Smooth strand orchid

Scientific classification
- Kingdom: Plantae
- Clade: Tracheophytes
- Clade: Angiosperms
- Clade: Monocots
- Order: Asparagales
- Family: Orchidaceae
- Subfamily: Epidendroideae
- Genus: Bulbophyllum
- Species: B. lageniforme
- Binomial name: Bulbophyllum lageniforme F.M.Bailey
- Synonyms: Adelopetalum lageniforme (F.M.Bailey) D.L.Jones & M.A.Clem.; Bulbophyllum adenocarpum Schltr.;

= Bulbophyllum lageniforme =

- Genus: Bulbophyllum
- Species: lageniforme
- Authority: F.M.Bailey
- Synonyms: Adelopetalum lageniforme (F.M.Bailey) D.L.Jones & M.A.Clem., Bulbophyllum adenocarpum Schltr.

Species of orchid

Bulbophyllum lageniforme, commonly known as the smooth strand orchid, is a species of epiphytic or lithophytic orchid that is endemic to tropical North Queensland. It has flattened, pale green, grooved, clump-forming pseudobulbs, stiff, dark green leaves and up to four cream-coloured or pale green flowers with a pink labellum. It usually grows on shrubs, trees and rocks in highland rainforest.

==Description==
Bulbophyllum lageniforme is an epiphytic or lithophytic herb with clump-forming, flattened, pale green, grooved pseudobulbs 7-10 mm long and 6-10 mm wide. The leaves are narrow oblong, thin but stiff, 50-100 mm long and 5-8 mm wide. Up to four bell-shaped, cream-coloured or pale green, rarely pink flowers 6-7 mm long and 3-5 mm wide are arranged a thread-like flowering stem 40-70 mm long. The dorsal sepals is egg-shaped, 7-9 mm long and 2-3 mm wide, the lateral sepals 7-9 mm long and 5-6 mm wide. The petals are lance-shaped to egg-shaped, 5-6 mm long and 2 mm wide. The labellum is pink, thick and fleshy, about 6 mm long and 3.5 mm wide. Flowering occurs between November and February.

==Taxonomy and naming==
Bulbophyllum lageniforme was first formally described in 1904 by Frederick Manson Bailey and the description was published in the Queensland Agricultural Journal from a specimen collected near the summit of Mount Bellenden Ker.
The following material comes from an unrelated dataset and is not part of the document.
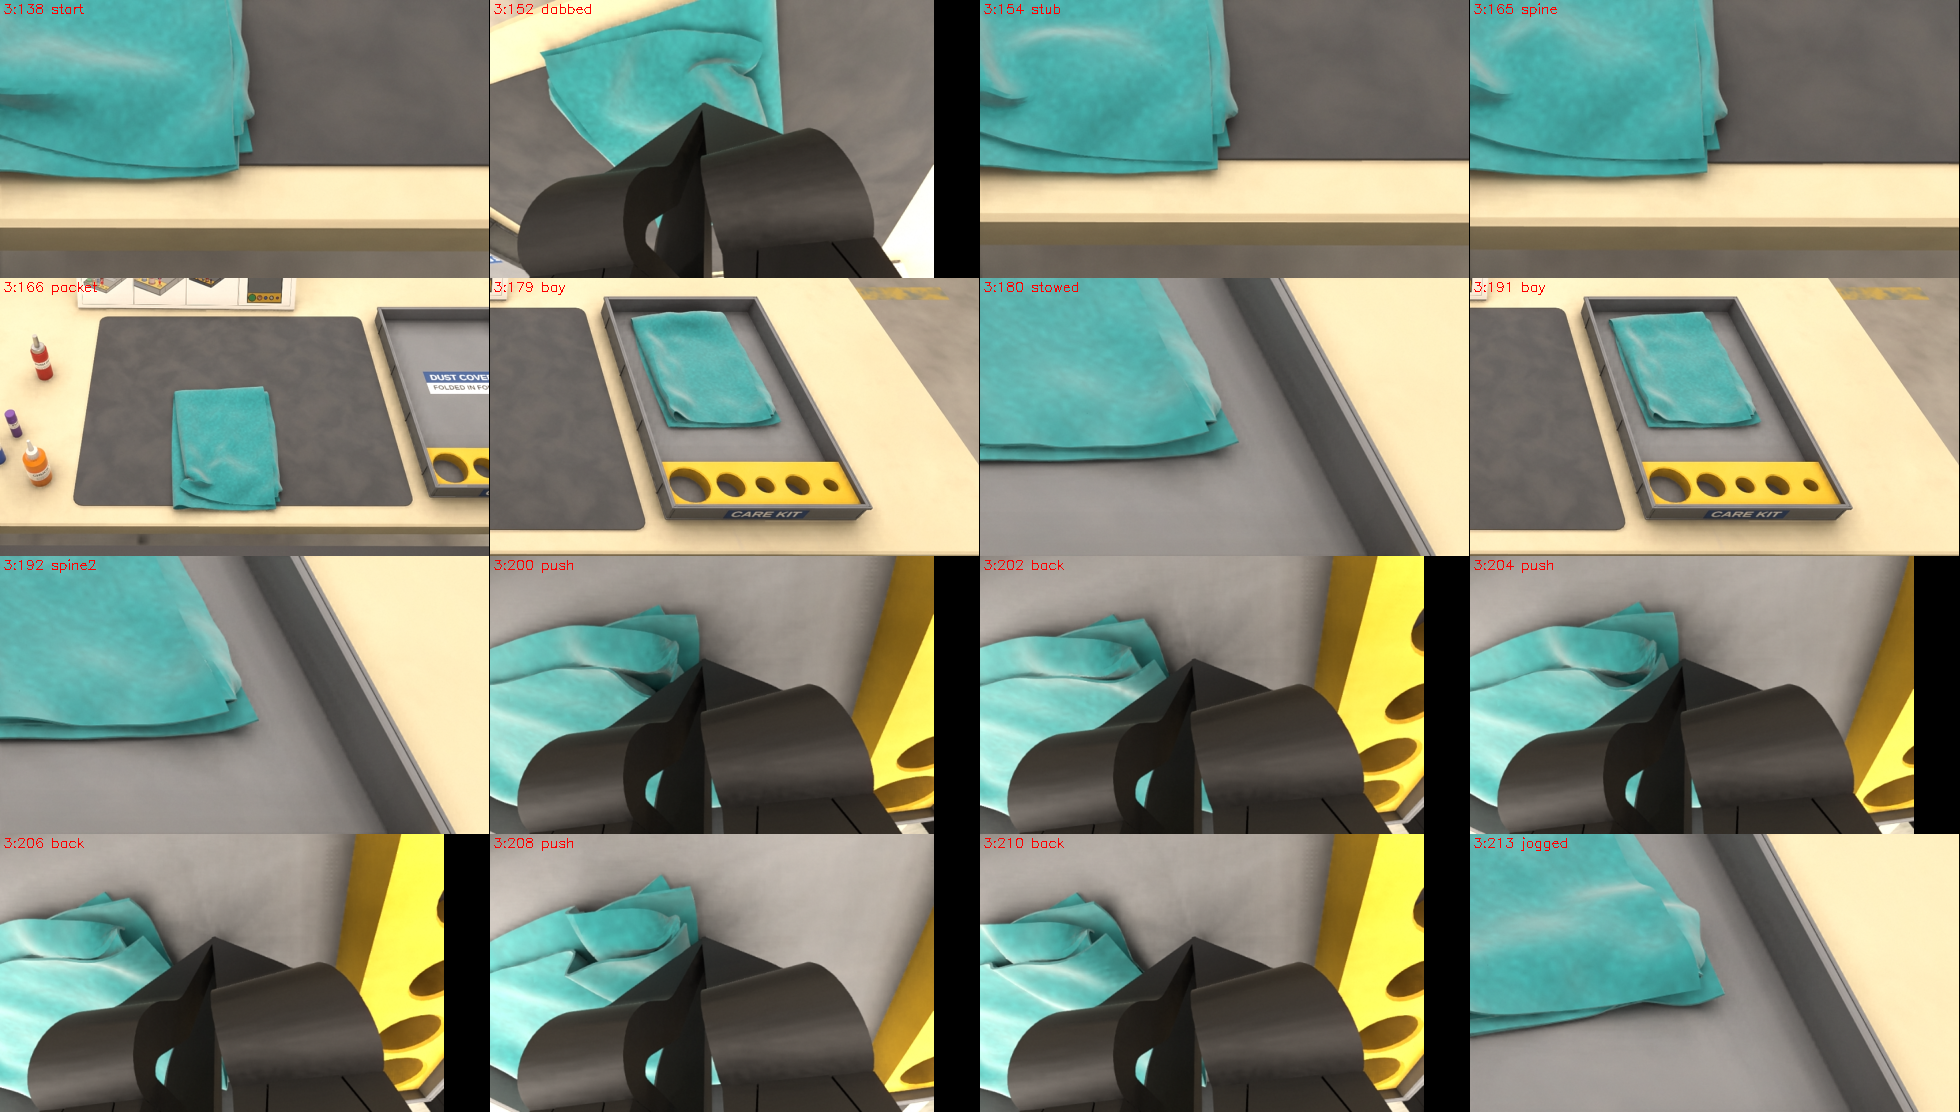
The specific epithet (lageniforme) is derived from the Latin words lagena meaning "a large jar or bottle with handles and a narrow neck" and forma meaning "shape", "figure" or "model".

==Distribution and habitat==
The smooth strand orchid grows on trees and rocks in rainforest and in sheltered places in drier forests. It occurs between the Mount Finnigan and the headwaters of the Tully River in Queensland.